Douglass refused to be silenced. Days later, he mounted the stage at Boston’s Music Hall, delivered his prepared remarks, and then added an additional statement that goes down in history as one of the most compelling defenses of free speech ever made. 

Called simply “A Plea for Freedom of Speech in Boston,” it begins with a tribute to the city, but even in Boston, Douglass says, “the moral atmosphere is dark and heavy.” The “principles of human liberty,” he warns, “find but limited support in this hour a trial.”

Every single student in America should read this speech–not just because Douglass rightly decries his lost liberty, but because he explains why the right to free speech is so precious. 

No right was deemed by the fathers of the Government more sacred than the right of speech. It was in their eyes, as in the eyes of all thoughtful men, the great moral renovator of society and government. Daniel Webster called it a homebred right, a fireside privilege. Liberty is meaningless where the right to utter one’s thoughts and opinions has ceased to exist. That, of all rights, is the dread of tyrants. It is the right which they first of all strike down. They know its power. Thrones, dominions, principalities, and powers, founded in injustice and wrong, are sure to tremble, if men are allowed to reason of righteousness, temperance, and of a judgment to come in their presence.

“Slavery cannot tolerate free speech,” he declared. And in words that should be burned into our civic hearts, he noted that there exists not just a right to speak but a right to hear. “To suppress free speech is a double wrong. It violates the rights of the hearer as well as those of the speaker.” Free speech applies to us all, and that right is rooted in our humanity, the inherent dignity of man:

The principle must rest upon its own proper basis. And until the right is accorded to the humblest as freely as to the most exalted citizen, the government of Boston is but an empty name, and its freedom a mockery. A man’s right to speak does not depend upon where he was born or upon his color. The simple quality of manhood is the solid basis of the right—and there let it rest forever.

I begin with Frederick Douglass for a reason– last week a middle school teacher I know reported that a group of parents were upset about an assignment that asked students to read, you guessed it, Frederick Douglass. Apparently, there are more than a few parents who believe it is a grievous injury to hear from America’s critics, even when one of its critics was one of its greatest men.

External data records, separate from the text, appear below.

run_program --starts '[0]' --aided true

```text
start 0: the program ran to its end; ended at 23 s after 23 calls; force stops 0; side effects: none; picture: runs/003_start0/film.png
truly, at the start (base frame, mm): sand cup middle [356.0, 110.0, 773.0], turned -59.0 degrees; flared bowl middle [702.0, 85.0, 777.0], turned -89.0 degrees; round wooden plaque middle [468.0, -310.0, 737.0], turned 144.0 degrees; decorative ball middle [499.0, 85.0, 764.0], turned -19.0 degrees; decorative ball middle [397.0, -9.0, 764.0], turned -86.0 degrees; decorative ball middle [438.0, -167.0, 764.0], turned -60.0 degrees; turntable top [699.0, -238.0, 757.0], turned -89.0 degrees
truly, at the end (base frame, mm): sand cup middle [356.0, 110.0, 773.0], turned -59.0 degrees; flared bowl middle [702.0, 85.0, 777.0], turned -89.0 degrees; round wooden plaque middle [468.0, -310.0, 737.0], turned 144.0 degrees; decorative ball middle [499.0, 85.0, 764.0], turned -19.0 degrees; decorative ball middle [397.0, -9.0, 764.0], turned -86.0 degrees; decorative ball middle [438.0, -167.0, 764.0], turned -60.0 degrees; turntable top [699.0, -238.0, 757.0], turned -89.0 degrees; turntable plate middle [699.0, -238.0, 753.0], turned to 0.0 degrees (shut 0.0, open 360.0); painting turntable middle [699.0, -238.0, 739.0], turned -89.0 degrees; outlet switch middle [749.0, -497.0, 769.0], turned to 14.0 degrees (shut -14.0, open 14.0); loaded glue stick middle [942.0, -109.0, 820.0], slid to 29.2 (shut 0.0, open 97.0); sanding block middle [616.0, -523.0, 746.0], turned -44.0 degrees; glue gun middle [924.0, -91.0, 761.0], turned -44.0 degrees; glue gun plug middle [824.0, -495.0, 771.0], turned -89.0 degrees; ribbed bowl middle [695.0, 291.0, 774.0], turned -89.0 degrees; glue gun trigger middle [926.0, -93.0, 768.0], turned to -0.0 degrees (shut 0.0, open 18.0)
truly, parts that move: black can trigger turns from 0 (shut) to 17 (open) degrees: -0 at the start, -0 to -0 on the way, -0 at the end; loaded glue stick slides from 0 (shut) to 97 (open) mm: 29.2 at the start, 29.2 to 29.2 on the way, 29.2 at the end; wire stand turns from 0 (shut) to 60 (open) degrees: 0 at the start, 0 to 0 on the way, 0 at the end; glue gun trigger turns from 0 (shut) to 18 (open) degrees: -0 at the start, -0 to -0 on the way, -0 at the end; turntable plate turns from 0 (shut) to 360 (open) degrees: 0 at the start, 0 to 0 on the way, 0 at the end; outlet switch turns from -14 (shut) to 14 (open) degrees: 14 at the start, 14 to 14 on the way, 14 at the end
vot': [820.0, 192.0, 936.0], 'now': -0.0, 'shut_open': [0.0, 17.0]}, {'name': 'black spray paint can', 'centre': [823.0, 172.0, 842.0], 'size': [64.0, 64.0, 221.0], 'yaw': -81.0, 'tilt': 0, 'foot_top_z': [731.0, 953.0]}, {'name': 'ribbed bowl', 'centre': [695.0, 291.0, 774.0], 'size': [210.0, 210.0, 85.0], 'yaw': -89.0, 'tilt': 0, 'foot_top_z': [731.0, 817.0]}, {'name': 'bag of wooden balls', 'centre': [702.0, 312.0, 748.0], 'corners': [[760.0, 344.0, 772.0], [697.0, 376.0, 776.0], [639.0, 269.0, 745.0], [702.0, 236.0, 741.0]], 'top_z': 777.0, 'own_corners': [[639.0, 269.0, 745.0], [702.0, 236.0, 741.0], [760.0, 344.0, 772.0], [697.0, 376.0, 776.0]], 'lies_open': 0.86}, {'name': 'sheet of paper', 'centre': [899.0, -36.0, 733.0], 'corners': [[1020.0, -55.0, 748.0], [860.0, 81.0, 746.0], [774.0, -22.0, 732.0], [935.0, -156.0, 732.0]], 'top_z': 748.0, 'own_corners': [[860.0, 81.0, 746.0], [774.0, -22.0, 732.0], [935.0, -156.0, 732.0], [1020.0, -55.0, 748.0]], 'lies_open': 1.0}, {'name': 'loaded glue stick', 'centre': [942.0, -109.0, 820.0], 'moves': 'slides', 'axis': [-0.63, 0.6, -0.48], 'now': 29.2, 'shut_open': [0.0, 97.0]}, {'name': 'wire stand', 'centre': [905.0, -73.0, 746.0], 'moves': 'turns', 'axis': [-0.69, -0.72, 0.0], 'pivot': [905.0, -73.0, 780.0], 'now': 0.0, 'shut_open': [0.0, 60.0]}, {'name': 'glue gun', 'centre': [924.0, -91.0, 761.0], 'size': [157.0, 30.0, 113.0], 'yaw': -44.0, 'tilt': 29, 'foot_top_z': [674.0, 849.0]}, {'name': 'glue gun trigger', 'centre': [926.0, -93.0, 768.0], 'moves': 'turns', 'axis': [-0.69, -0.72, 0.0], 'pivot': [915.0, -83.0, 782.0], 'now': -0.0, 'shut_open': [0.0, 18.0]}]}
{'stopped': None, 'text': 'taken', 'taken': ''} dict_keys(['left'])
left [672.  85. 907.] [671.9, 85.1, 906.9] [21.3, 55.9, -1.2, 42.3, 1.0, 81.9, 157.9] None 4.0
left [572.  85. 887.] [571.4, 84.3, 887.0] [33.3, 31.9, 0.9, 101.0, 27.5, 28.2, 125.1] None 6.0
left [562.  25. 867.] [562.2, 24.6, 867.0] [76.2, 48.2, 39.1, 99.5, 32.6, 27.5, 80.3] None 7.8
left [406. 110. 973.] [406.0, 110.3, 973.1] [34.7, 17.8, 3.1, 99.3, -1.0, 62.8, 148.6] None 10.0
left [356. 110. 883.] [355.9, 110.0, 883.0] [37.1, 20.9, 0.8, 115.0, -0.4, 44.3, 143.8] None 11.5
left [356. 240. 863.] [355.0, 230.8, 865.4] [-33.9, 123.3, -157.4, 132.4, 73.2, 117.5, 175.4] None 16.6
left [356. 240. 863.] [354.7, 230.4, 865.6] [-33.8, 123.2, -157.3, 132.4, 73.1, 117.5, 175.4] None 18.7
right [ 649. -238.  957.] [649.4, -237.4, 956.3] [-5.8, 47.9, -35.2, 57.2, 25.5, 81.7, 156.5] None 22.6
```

I have never in my adult life seen anything like the censorship fever that is breaking out across America. In both law and culture, we are witnessing an astonishing display of contempt for the First Amendment, for basic principles of pluralism, and for simple tolerance of opposing points of view. 

At this point the cancel culture stories are so common it’s hard to know where to start. In the last several days we’ve seen concerted efforts to fire The View host Whoopi Goldberg for ignorant comments about the Holocaust and Georgetown law school lecturer Ilya Shapiro for a poorly worded tweet arguing for a race-blind Supreme Court nomination. Both Goldberg and Shapiro apologized, but they’ve both been suspended.

Yet the worst examples of cancel culture don’t apply to famous or prominent people at all. The most haunting piece I’ve read about rising American intolerance was penned by my friend Yascha Mounk in The Atlantic. Called “Stop Firing the Innocent,” it details the ordeals of ordinary people who become involuntarily notorious. At this point cancel culture is so plainly, obviously real, that I’ll just re-quote progressive writer Kevin Drum:

And for God’s sake, please don’t insult my intelligence by pretending that wokeness and cancel culture are all just figments of the conservative imagination. Sure, they overreact to this stuff, but it really exists, it really is a liberal invention, and it really does make even moderate conservatives feel like their entire lives are being held up to a spotlight and found wanting.

At the same time that the evidence of far-left intolerance is overwhelming, a few of us have been on a very lonely corner of conservatism, jumping up and down and yelling about the new right, “Censorship is coming! Censorship is coming!”

And we were correct.

First, it’s long been clear that the new right was replicating many of the tactics of the far-left, often proudly and intentionally. How many times have I heard “Fight fire with fire. Make the other side play by its own rules”? Since 2015, right-wing cancel culture has been mainly aimed at conservative Trump critics, but now it’s metastasizing. 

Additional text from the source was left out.